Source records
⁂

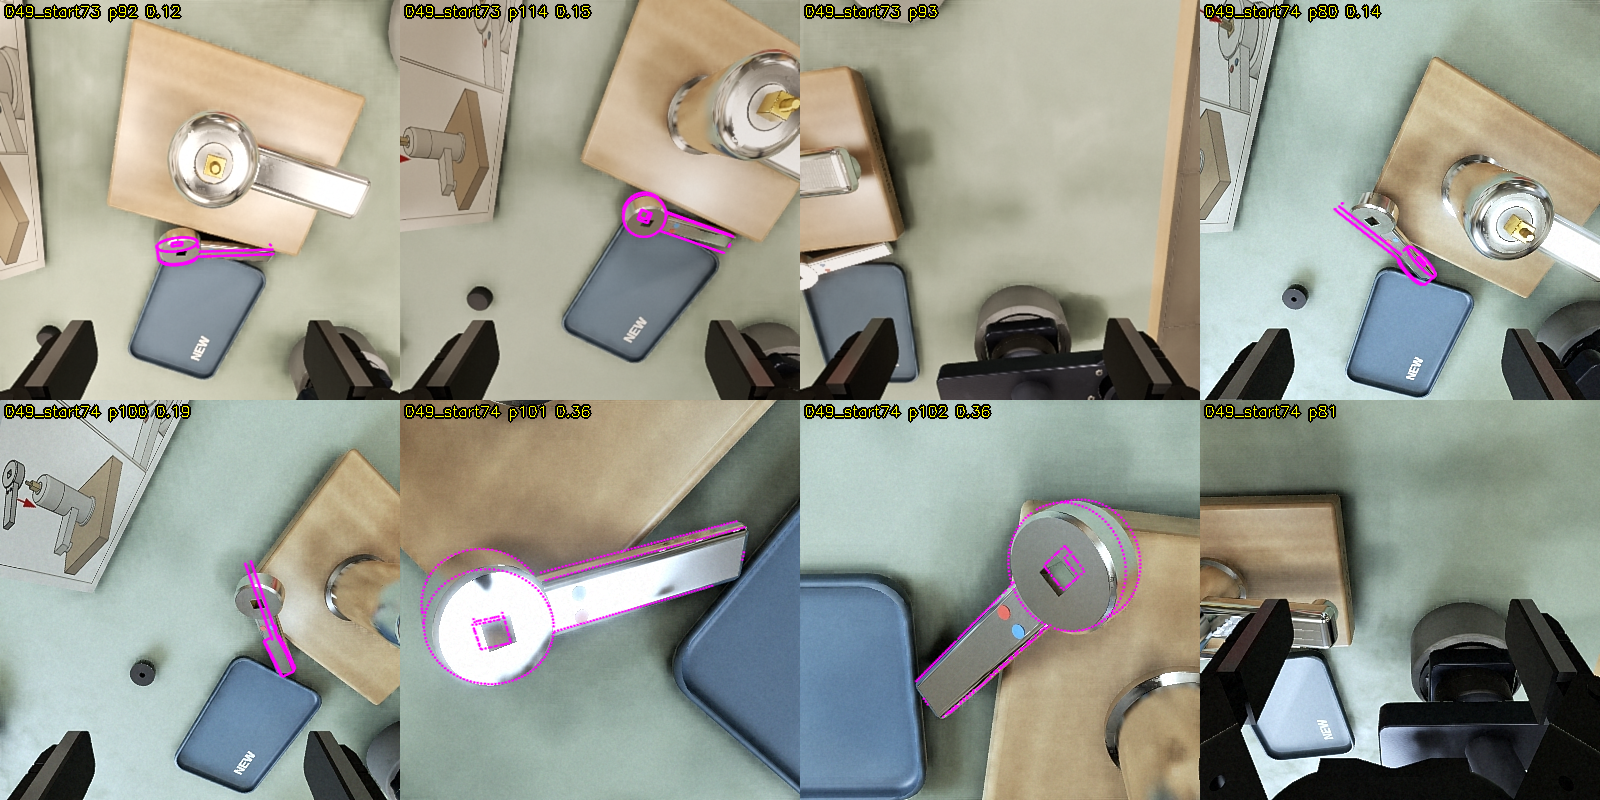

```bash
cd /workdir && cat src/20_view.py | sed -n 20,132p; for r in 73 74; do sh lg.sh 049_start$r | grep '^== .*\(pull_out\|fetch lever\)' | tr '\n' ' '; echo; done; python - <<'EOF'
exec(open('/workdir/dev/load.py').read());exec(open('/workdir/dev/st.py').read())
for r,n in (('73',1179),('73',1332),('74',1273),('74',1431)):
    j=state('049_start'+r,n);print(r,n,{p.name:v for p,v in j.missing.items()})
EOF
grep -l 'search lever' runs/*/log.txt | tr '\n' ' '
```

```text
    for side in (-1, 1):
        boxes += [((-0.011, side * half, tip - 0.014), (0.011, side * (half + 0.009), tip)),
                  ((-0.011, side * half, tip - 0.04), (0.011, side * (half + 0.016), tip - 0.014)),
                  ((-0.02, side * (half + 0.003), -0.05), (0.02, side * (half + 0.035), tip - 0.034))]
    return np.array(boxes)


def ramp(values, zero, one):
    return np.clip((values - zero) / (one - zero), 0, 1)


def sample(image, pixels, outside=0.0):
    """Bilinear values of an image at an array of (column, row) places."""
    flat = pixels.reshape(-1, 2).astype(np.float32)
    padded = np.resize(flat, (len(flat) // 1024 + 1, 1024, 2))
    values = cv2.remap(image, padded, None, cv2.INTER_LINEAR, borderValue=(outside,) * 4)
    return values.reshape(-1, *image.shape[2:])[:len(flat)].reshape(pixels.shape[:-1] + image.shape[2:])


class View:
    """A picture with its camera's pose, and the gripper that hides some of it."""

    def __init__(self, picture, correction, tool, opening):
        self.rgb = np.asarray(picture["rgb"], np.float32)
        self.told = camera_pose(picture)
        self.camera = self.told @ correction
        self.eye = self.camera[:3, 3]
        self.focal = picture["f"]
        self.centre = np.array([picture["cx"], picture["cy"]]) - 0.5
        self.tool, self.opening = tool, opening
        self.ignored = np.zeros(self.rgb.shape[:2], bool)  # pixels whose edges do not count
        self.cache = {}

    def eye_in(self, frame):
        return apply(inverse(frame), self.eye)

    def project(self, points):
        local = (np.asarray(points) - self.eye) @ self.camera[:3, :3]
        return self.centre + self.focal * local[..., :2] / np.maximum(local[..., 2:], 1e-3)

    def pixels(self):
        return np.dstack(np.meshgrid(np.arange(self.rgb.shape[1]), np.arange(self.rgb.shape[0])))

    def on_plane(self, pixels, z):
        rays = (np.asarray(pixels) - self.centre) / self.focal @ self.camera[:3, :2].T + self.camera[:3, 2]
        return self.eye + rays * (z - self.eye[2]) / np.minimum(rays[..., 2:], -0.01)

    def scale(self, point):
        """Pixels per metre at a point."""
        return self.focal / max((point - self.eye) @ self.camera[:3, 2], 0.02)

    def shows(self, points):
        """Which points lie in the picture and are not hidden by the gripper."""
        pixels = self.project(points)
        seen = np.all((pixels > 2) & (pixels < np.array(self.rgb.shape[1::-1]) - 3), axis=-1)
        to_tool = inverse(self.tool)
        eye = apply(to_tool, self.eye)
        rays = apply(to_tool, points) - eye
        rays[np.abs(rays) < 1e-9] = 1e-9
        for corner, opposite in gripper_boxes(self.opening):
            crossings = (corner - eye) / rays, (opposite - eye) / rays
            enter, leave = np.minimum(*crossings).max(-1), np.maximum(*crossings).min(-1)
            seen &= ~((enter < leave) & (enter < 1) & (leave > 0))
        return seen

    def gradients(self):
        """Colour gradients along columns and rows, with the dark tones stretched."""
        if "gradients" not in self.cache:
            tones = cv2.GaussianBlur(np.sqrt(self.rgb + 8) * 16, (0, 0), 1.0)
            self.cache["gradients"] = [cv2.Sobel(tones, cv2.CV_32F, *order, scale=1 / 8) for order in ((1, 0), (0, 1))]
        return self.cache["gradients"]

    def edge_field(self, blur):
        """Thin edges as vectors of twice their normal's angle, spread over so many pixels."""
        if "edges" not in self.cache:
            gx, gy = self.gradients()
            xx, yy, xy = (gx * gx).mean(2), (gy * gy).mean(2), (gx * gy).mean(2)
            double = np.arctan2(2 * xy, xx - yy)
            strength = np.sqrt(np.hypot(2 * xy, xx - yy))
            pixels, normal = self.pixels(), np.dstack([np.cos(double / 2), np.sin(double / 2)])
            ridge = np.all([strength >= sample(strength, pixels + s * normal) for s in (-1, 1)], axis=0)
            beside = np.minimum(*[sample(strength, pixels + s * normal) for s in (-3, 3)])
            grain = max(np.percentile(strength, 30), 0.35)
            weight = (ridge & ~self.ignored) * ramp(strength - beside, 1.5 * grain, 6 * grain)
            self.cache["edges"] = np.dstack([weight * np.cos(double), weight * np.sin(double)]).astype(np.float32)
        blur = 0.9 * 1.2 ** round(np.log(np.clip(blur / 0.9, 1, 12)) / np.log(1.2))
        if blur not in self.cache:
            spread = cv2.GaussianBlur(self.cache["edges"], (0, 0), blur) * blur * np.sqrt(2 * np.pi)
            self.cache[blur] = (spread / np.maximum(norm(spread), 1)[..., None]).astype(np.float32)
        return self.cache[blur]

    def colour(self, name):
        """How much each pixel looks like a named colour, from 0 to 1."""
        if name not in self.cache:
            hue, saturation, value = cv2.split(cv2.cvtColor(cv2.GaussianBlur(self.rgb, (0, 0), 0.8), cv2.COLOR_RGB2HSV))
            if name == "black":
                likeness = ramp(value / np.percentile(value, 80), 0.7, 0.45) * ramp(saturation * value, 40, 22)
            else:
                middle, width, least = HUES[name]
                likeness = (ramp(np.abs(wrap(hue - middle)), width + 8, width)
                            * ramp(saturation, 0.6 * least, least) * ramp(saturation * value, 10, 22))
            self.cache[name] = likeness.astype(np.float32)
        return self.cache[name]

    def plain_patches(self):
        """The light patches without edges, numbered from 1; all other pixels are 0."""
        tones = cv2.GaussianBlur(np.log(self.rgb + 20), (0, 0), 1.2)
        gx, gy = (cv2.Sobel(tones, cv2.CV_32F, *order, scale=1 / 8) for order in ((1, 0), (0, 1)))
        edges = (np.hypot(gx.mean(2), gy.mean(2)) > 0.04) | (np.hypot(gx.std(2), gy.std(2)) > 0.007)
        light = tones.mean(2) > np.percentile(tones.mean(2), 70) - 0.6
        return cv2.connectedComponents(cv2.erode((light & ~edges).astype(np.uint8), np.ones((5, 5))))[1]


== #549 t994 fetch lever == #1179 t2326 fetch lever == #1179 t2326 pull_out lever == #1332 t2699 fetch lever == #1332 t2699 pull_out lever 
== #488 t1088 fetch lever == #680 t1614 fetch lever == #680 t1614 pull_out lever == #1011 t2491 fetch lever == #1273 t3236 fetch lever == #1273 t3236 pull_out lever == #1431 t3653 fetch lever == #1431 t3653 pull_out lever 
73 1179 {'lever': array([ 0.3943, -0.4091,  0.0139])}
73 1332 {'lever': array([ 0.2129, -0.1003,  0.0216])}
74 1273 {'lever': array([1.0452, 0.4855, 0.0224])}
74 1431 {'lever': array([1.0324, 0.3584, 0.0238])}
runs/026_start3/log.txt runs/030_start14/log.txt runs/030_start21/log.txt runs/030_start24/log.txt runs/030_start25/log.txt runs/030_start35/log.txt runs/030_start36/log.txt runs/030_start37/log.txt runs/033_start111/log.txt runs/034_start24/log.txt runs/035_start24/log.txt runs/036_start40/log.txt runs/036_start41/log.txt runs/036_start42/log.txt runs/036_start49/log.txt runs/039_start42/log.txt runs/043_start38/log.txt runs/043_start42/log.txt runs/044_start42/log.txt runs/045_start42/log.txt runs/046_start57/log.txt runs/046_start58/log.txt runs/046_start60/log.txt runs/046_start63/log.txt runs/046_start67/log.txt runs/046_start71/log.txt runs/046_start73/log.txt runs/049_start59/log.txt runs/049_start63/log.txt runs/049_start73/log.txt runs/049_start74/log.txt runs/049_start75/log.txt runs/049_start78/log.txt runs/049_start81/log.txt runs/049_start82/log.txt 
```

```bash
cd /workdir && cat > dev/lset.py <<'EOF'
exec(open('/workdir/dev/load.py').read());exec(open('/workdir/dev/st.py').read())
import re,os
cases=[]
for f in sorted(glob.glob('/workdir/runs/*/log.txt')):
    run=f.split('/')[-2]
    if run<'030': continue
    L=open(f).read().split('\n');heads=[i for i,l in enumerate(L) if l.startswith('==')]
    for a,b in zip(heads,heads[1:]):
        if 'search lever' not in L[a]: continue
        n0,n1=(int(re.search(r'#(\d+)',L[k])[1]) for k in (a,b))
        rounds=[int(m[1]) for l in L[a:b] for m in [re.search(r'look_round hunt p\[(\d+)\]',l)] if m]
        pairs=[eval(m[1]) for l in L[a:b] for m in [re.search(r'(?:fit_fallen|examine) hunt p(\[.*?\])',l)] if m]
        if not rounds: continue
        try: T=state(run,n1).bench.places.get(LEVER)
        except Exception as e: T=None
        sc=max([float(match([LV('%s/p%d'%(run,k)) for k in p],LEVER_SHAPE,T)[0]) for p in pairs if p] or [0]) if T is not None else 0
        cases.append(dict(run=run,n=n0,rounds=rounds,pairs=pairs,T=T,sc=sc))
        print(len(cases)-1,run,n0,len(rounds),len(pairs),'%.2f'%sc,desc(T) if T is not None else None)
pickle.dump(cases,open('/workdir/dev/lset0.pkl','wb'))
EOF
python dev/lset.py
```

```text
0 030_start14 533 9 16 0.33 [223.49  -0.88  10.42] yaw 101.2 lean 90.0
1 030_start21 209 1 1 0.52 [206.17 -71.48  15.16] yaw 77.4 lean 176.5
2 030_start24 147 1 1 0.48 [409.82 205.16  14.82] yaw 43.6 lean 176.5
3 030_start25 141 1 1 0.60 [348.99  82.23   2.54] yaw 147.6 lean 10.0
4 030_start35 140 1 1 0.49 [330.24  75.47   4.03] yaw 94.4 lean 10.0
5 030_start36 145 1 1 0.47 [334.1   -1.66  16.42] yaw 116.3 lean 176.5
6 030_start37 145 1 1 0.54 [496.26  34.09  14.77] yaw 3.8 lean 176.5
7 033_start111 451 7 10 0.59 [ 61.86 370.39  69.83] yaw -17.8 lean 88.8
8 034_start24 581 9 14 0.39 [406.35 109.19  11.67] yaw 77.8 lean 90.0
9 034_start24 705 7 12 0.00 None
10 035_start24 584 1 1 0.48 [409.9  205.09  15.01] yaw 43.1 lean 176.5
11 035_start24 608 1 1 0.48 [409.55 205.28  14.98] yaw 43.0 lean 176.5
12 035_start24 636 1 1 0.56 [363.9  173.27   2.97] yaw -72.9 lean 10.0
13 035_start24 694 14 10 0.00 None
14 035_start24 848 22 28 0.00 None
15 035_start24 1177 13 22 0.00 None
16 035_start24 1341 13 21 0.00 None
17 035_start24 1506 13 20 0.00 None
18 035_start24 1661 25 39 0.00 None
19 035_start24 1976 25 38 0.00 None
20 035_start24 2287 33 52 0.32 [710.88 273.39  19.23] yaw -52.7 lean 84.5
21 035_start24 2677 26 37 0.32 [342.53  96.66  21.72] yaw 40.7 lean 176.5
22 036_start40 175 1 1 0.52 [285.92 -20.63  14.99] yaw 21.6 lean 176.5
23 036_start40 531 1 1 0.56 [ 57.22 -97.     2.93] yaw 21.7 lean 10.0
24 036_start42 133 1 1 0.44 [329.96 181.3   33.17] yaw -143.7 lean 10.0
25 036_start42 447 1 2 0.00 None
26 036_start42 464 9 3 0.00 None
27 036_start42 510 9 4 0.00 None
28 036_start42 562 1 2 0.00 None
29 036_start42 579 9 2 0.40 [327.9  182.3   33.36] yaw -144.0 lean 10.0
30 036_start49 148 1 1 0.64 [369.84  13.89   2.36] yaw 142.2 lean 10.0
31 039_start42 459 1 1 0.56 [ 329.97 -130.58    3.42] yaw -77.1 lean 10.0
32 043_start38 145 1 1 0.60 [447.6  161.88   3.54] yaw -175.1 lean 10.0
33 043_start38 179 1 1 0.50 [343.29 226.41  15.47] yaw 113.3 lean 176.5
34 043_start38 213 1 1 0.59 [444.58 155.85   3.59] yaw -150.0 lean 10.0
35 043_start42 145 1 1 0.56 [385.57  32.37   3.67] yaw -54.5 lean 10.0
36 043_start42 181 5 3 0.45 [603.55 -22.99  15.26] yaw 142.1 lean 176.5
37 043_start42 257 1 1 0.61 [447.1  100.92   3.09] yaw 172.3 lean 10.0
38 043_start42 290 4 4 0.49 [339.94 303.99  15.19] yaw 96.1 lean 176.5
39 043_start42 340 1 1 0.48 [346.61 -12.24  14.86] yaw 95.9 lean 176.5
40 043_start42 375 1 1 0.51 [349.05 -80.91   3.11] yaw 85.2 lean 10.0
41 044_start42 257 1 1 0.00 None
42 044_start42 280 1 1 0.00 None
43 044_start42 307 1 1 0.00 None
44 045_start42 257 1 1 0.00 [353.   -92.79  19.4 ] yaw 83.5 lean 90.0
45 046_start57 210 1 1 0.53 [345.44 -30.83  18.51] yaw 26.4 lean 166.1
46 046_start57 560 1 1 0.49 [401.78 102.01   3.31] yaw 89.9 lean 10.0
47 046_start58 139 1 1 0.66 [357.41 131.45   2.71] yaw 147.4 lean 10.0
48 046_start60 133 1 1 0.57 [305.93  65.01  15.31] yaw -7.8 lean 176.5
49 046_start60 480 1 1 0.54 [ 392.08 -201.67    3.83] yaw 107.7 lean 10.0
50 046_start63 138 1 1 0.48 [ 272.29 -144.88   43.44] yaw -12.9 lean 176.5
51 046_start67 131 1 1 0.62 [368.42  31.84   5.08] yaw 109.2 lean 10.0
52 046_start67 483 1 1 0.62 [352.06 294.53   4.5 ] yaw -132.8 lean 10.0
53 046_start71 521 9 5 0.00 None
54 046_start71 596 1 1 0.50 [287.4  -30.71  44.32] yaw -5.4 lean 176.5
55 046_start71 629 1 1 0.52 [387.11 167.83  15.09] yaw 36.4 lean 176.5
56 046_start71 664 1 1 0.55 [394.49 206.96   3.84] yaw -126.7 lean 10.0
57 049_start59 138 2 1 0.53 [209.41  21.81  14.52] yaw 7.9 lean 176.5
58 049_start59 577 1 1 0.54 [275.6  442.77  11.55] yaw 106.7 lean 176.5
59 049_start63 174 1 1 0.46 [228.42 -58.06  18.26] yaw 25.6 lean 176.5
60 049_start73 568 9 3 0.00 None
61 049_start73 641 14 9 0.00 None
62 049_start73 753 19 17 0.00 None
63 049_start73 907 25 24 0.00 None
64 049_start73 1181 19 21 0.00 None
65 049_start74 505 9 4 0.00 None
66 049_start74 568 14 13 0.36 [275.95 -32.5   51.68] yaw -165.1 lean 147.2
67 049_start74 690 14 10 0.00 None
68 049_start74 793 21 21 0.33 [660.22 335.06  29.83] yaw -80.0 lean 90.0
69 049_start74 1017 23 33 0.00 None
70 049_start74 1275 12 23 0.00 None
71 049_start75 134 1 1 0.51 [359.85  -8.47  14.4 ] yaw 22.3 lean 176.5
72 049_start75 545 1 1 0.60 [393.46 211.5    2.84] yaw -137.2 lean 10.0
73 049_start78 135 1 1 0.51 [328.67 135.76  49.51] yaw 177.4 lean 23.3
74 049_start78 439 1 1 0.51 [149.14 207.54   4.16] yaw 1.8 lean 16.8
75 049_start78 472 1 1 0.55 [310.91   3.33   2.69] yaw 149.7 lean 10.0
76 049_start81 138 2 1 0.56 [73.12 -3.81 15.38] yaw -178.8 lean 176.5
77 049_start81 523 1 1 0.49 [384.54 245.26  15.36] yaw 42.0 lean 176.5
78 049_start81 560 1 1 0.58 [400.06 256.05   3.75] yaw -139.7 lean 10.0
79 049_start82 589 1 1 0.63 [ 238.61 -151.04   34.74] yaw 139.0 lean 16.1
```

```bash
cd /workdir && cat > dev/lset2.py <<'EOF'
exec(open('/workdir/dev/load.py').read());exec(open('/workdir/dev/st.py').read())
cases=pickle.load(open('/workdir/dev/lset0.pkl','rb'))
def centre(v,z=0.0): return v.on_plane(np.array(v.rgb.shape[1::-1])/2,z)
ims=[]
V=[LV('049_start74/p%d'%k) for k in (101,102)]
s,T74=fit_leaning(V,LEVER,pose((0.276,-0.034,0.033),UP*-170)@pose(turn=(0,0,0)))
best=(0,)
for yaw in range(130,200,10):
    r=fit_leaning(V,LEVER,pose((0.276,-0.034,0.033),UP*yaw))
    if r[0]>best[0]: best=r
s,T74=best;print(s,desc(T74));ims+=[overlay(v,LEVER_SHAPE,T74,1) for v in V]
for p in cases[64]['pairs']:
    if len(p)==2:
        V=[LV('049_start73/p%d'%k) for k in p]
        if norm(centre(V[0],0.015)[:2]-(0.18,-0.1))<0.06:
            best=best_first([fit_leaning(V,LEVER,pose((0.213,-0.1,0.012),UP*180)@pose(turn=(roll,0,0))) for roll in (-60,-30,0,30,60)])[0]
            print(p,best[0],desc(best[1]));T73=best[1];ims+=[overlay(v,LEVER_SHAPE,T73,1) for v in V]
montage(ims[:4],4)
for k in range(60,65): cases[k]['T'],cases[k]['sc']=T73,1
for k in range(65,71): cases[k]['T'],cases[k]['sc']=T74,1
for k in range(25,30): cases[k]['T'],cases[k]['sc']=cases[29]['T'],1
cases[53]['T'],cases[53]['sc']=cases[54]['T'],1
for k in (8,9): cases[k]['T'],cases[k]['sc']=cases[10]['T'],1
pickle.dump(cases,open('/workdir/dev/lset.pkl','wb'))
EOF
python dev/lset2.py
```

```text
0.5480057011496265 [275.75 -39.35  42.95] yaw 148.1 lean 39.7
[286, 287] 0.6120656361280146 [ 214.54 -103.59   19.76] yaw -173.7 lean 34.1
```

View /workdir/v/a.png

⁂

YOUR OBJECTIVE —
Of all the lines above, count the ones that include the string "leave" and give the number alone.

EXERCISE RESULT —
2